Swedish handball player (born 1979)

Sara Holmgren (born 1979) is a Swedish former handball player. She played for IK Lågan and Team Skåne EIK in her home country, Horsens HK and FCK Håndbold in Denmark and HC Leipzig in Germany. The also played for the Swedish national team. She participated at the 2008 Summer Olympics in China, where the Swedish team placed eighth.

==Career==
Holmgren started playing handball at IK Lågan from her home town Hörby, where she played until she debuted for the Swedish national team at the age of 19. She then joined Team Skåne EIK, before moving to Denmark to become a professional handball player. Here she played four years for Horsens HK before joining FCK Håndbold.
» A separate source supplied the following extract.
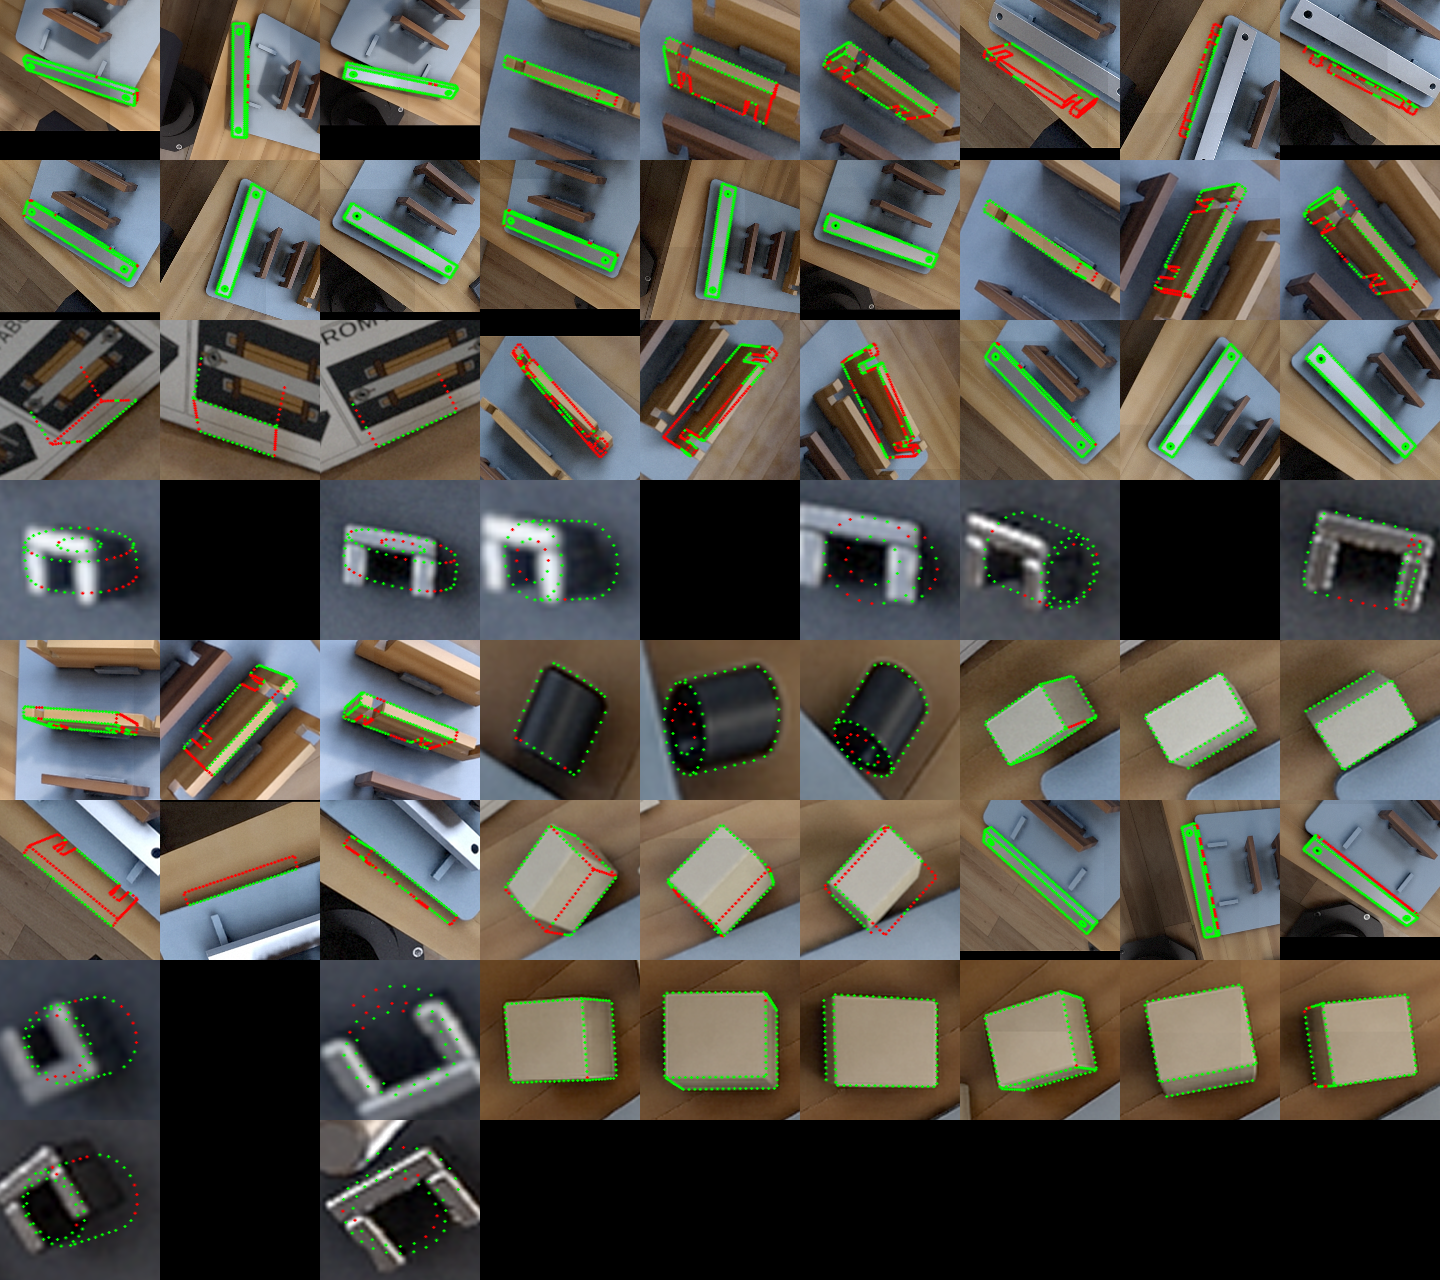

In 2004 she won the Danish Cup with Horsens HK.

Her last club was German HC Leipzig where she played for two years and won two Championships.

==Post player career==
She has a degree in Medicine. In this role she has been a part of staff around the Swedish national team.

In 2014 she was elected for the Swedish Handball Federation board.